We just may not understand what it is, and they may not be able to communicate it.

Regardless, we need to be prepared just in case this happens.


Some tips:

1. Install alarms and locks as needed. Consider technology that will alert you that your loved ones are up and about before they leave the home, like simple door alarms, audio and video monitors, floor mat or seat pad alarms, extra door locks that are difficult for them to open (ensure you can exit in an emergency situation, though) or programmable digital door locks. Share the code only with those you trust to access the home. You can even program the locks so certain people can come in only during certain hours.

2. Make sure they can be identified. Be sure your loved ones have some form of identification on them, and keep in mind they may take off certain items of clothing or lose their wallets. Multiple forms of identification, emergency contact numbers and disclosure of their medical diagnosis of dementia are a good idea, including an ID bracelet or pendant, identification inside their clothing and in their wallet.

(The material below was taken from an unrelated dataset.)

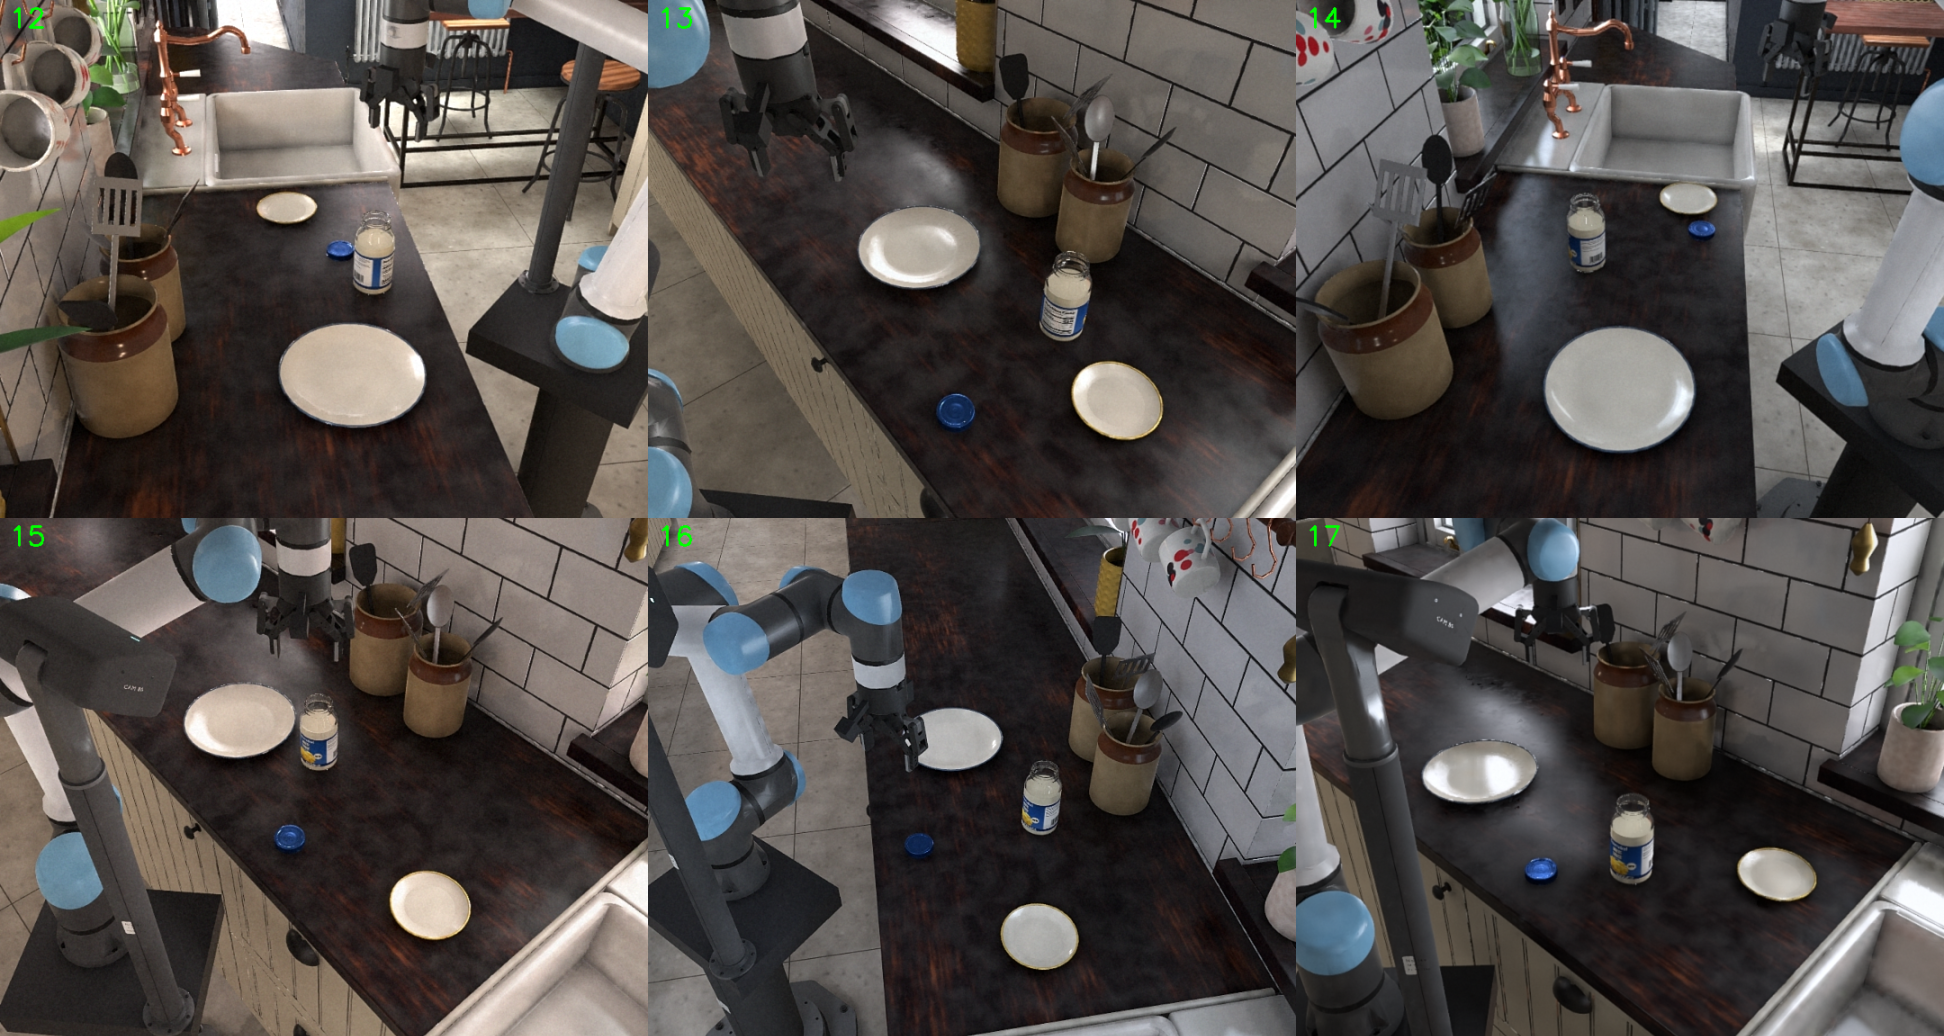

3. Use GPS tracking. If your loved one has a cellphone, ensure there is a GPS tracking system installed that you can access if you can't find them or you need to track their progress when they travel alone. You can also attach GPS trackers to clothing, keys, wallet, car or just about anywhere. If they wear a personal emergency response system (PERS or emergency medical alert), consider one that has GPS capability anywhere — not just in the home — so they can be tracked wherever they go if they become lost.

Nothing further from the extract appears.